How Washington really works - Cover Story

Washington Monthly, Jan-Feb, 1993 by Charles Peters

The result of this change, says Hodding Carter, a columnist for The Wail Street Journal, is that:

The top journalists move in packs with the affluent and powerful in Washington. They swarm with them in the summer to every agreeable spot on the Eastern seaboard. When any three or four of them sit down together on a television talk show, it is not difficult to remember that the least well paid of these pontificators make at least six times more each year than the average American family. The truth is that there is not a hell of a lot of tolerance or empathy among the leading figures of national journalism for outsiders, losers, nonconformists, or seriously provocative political figures or causes.

The thinking done by today's journalists is thus unlikely to err on the side of originality. There is, in fact, a considerable amount of intellectual insecurity in the press room. Reporters are often reluctant to examine substantive issues. If they do, they instinctively embrace the conventional wisdom. But they really prefer reporting the horse-race aspects of politics to dealing with candidates' positions. If forced to deal with issues, they will quote experts.

The discipline that journalists have been most diffident about is economics. Their ignorance of economics is so great that even one of the more intelligent TV reporters, Ted Koppel, devoted only six out of 1,850 of his shows to the deficit during the eighties when it was growing by $1.6 trillion.

But even when reporters understand an issue, they often look in the wrong place; that is, they look for scandalous illegality when they should be looking into why government doesn't work. What's wrong with government today seldom has much to do with law-breaking, but lies instead in the cultures of the bureaucracy, Congress, the White House, and the judiciary-that is, in the customs and rituals and pressures that govern conduct in these institutions. The average reporter is remarkably ignorant of these cultures.

Access to grind

One culture that the press has paid more attention to in recent years, but which still remains woefully under-covered, is that of lobbyists. The popular conception of a lobbyist is someone who passes money under the table, arranges for clandestine midnight assignations, or holds the threat of blackmail not very high over an official's head. In fact, much of the activity that falls within the broad definition of lobbying is not evil or even underhanded. For example, the simplest and most obvious of lobbying techniques is personal friendship.

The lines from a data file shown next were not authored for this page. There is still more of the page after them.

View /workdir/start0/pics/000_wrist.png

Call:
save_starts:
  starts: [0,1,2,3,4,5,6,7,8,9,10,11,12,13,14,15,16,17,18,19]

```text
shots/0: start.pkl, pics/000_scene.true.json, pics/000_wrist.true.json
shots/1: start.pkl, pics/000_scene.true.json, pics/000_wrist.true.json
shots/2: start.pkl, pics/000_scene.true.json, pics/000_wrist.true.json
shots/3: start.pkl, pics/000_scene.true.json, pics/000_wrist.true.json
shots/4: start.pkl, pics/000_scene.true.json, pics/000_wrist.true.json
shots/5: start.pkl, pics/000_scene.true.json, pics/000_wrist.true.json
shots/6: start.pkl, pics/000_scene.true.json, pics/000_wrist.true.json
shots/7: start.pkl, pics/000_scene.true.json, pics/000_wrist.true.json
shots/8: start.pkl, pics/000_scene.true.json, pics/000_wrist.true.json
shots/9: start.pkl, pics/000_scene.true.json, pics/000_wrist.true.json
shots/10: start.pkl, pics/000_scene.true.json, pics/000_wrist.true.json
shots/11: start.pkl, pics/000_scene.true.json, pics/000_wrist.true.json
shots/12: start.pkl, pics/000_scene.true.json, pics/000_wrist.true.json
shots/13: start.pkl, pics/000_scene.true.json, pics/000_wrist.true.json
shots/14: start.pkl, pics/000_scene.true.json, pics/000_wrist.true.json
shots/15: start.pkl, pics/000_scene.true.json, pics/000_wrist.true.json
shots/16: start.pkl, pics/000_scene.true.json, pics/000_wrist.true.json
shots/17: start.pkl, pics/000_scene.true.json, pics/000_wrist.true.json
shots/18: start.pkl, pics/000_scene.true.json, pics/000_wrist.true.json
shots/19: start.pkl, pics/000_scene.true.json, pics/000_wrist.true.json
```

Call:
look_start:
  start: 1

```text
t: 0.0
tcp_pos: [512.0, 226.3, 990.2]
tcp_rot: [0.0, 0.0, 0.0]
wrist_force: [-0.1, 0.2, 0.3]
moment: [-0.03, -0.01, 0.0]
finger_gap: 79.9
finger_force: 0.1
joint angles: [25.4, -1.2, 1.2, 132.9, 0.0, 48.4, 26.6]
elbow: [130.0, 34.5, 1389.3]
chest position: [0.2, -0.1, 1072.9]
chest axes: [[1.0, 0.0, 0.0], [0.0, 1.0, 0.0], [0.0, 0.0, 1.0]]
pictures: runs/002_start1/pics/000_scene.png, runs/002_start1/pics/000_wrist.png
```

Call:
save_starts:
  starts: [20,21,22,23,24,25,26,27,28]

Consider Philip Morris, which shrewdly hires lobbyists from the hometowns of congressmen. The Philip Morris lobbyist in Sioux Falls, South Dakota, happens to be a longtime friend of South Dakota Senator Thomas Daschle, who, as a member of the Senate Finance Committee, could vote against taxes on tobacco.

Lobbying friendships can also stem from mutual membership in Washington clubs like Burning Tree (golf) or the Metropolitan (lunch). Burning Tree forbids lobbying on its premises, but the friendships formed there have been central to many a lobbyist's success. Charls (yes, that is how he spells it) Walker, one of the most successful corporate lobbyists of the seventies and eighties, plays a lot of golf at Burning Tree. If you are a former congressman, belonging to the club of present and former Members gives you an actual physical advantage in the access race: The floor of the House and Senate and legislators' private dining rooms are open to former Members and no other lobbyists.